Kellerbier, Zwickelbier, Zoigl

Pronunciation guide for English-speakers:
"Tzoy-gel-beer" ("oy" as in "boy" and "gel" as in the last syllable of "bagel")

Zoiglbier is essentially an effervescent form of a Bavarian Kellerbier (see there), but brewed from more highly kilned malt, which gives the beer a slightly darker, deep amber, color. It is also less hop-accented. Its alcohol content by volume is usually below 5%. The name Zoiglbier stems from "Zoigl," the Franconian vernacular for "sign." In Franconian home brewing, a Zoigl was a six-pointed blue-white star, shaped from two triangles similar to a Star of David. The star was made from wooden slats. In the center was a cutout of a beer mug or a pine branch. In the feudal system of the 13th and 14th centuries, every Bavarian home- and landowner in the region north of the River Danube also automatically owned the right to brew beer, and these medieval burghers and farmers used to hang the Zoigl in front of their doors wheneverthey had homebrew ready to drink. The Zoigl was in invitation to their neighbors to come over and have a few. These early burgher-brewers often also made their Zoiglbier in communal brew houses...a natural precursor to the brew's communal consumption under the Zoigl.

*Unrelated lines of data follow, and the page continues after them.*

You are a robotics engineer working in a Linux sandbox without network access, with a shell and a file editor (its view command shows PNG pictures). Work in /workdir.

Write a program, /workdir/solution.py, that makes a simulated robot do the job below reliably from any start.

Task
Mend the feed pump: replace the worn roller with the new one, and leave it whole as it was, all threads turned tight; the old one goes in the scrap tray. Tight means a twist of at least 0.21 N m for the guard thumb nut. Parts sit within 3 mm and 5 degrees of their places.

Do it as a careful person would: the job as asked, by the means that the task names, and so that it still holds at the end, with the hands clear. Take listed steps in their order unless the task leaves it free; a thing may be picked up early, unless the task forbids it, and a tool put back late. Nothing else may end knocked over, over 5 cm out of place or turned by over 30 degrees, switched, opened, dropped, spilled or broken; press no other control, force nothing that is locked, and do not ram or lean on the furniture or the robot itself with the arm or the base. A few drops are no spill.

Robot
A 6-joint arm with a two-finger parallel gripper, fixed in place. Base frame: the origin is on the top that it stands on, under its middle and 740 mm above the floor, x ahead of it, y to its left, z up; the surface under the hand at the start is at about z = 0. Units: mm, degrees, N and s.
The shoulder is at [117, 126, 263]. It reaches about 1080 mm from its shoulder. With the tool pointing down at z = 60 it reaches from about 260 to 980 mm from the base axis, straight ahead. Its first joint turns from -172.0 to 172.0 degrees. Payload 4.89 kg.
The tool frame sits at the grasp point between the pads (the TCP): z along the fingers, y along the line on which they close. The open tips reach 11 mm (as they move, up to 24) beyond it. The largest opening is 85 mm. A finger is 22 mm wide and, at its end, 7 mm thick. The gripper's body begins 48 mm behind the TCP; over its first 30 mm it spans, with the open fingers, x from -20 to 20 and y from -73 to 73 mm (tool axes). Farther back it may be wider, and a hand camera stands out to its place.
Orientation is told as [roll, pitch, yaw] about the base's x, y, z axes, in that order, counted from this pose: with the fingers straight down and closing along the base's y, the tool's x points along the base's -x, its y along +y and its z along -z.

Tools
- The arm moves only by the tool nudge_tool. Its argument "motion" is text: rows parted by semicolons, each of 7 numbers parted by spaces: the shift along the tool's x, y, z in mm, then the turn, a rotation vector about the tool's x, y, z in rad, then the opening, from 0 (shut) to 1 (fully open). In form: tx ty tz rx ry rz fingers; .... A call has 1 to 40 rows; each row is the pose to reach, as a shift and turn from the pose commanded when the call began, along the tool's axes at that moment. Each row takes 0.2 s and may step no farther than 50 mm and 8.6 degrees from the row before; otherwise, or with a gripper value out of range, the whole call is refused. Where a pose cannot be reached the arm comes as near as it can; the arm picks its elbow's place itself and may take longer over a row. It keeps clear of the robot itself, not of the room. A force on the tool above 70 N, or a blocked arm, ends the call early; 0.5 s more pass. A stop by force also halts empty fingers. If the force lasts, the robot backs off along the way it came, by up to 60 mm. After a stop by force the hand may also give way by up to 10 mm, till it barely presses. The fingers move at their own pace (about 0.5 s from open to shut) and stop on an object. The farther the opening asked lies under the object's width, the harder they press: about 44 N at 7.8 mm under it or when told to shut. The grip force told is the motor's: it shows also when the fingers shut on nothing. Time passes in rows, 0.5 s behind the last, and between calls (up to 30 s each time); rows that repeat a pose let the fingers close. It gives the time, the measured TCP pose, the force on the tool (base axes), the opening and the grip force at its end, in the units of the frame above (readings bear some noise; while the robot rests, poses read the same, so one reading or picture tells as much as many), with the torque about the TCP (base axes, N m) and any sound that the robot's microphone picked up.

One triangle of the Zoigl symbolized the three "elements" involved in brewing: fire, water and air; the other symbolized the three "ingredients" used in brewing: malt, hops and water. The function of yeast had not yet been discovered in the Middle Ages. Rather yeast was considered a byproduct of fermentation, known as "stuff" ("Zeug" in German) to be discarded.

Nowadays, Zoiglbier is brewed exclusively with noble hops from the Hallertau region of Bavaria (slightly north of the Danube). Like Kellerbier, Zoiglbier is unfiltered, unpasteurized, uncapped ("ungespundet"), and low in carbonation; but unlike Kellerbier, it is aged for only of few weeks, before it is served. It tends to have a shorter shelflife than Kellerbier and is generally not sold outside Bavaria. Several breweries nowadays package their Zoiglbier in bottles and kegs, in which case the beer tends to be slightly carbonated.